0

I am trying to make a simple tic-tac-toe game. Most of it seems to be working, but drawing certain moves gives you instant victory (even without combining 3 fields) and I cannot figure out why. If you (or the computer) plays the fields 3, 6, 7, 8 or 9, you win. I guess I made a mistake in the part where I define the rules for winning (the function in my code is called victory_for).
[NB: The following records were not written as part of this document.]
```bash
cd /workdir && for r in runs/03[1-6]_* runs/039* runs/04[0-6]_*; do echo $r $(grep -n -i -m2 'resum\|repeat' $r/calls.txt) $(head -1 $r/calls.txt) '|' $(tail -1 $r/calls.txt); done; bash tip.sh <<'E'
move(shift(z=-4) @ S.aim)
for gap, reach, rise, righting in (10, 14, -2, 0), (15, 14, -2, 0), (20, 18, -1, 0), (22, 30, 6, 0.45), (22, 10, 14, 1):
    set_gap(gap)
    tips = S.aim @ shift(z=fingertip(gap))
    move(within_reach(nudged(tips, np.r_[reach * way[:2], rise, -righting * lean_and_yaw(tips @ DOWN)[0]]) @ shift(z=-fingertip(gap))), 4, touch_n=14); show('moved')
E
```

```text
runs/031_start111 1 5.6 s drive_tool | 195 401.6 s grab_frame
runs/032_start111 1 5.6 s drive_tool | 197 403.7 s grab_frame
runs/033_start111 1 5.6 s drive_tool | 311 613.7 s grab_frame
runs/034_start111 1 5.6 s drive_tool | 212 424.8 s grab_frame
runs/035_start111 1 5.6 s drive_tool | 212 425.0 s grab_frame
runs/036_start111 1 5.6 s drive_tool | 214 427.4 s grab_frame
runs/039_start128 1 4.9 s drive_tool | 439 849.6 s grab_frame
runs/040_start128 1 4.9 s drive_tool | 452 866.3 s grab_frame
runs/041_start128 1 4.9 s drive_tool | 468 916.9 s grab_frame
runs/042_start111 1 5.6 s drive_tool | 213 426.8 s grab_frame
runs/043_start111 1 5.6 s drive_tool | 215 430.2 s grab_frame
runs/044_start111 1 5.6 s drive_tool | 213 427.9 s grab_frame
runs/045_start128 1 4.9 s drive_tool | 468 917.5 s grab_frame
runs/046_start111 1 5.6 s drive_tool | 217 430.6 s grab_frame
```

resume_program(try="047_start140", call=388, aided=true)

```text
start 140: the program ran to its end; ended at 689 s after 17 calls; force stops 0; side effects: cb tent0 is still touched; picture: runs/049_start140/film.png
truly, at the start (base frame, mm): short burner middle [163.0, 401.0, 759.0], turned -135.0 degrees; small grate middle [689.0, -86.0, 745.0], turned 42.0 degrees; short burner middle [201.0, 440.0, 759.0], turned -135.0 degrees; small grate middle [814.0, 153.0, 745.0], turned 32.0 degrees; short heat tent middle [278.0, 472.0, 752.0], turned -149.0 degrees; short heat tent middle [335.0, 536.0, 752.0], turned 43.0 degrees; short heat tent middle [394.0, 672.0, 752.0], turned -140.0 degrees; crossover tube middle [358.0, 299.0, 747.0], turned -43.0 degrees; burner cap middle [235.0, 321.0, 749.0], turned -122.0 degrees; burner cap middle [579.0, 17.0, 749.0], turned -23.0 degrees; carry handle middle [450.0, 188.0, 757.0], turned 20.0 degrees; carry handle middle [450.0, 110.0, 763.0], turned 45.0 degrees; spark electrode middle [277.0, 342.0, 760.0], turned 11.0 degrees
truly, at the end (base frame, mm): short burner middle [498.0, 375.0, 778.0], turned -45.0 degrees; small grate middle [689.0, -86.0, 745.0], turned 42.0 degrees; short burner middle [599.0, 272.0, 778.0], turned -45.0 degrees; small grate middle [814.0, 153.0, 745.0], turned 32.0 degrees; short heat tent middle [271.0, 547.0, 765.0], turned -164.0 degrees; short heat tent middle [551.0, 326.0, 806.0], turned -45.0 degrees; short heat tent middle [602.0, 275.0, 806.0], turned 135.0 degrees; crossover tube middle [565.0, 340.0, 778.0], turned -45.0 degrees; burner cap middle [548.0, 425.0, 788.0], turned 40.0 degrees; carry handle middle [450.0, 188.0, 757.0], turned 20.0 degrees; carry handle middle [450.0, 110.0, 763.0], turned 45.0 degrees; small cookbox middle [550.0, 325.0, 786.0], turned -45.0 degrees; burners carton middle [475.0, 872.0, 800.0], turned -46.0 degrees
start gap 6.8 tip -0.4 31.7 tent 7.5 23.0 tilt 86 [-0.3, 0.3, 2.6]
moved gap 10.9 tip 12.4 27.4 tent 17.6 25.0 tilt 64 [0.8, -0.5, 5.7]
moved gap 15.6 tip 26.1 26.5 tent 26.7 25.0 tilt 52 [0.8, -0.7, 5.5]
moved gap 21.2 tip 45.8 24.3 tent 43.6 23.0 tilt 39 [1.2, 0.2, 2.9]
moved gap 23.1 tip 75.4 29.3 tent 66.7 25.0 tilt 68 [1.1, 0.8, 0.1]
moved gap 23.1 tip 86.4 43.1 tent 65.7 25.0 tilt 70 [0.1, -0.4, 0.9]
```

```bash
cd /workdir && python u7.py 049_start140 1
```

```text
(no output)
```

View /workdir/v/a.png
I know there are lots of tic-tac-toe codes I could use, but I want to learn something out of this as I am just beginning with Python.

This is how my starting board looks (computer always plays first with an X in the middle):

+-------+-------+-------+
|       |       |       |
|   1   |   2   |   3   |
|       |       |       |
+-------+-------+-------+
|       |       |       |
|   4   |   X   |   6   |
|       |       |       |
+-------+-------+-------+
|       |       |       |
|   7   |   8   |   9   |
|       |       |       |
+-------+-------+-------+

This is the code I wrote. I put a # comment where I think the error lies.

#Computer plays with X, human plays with O.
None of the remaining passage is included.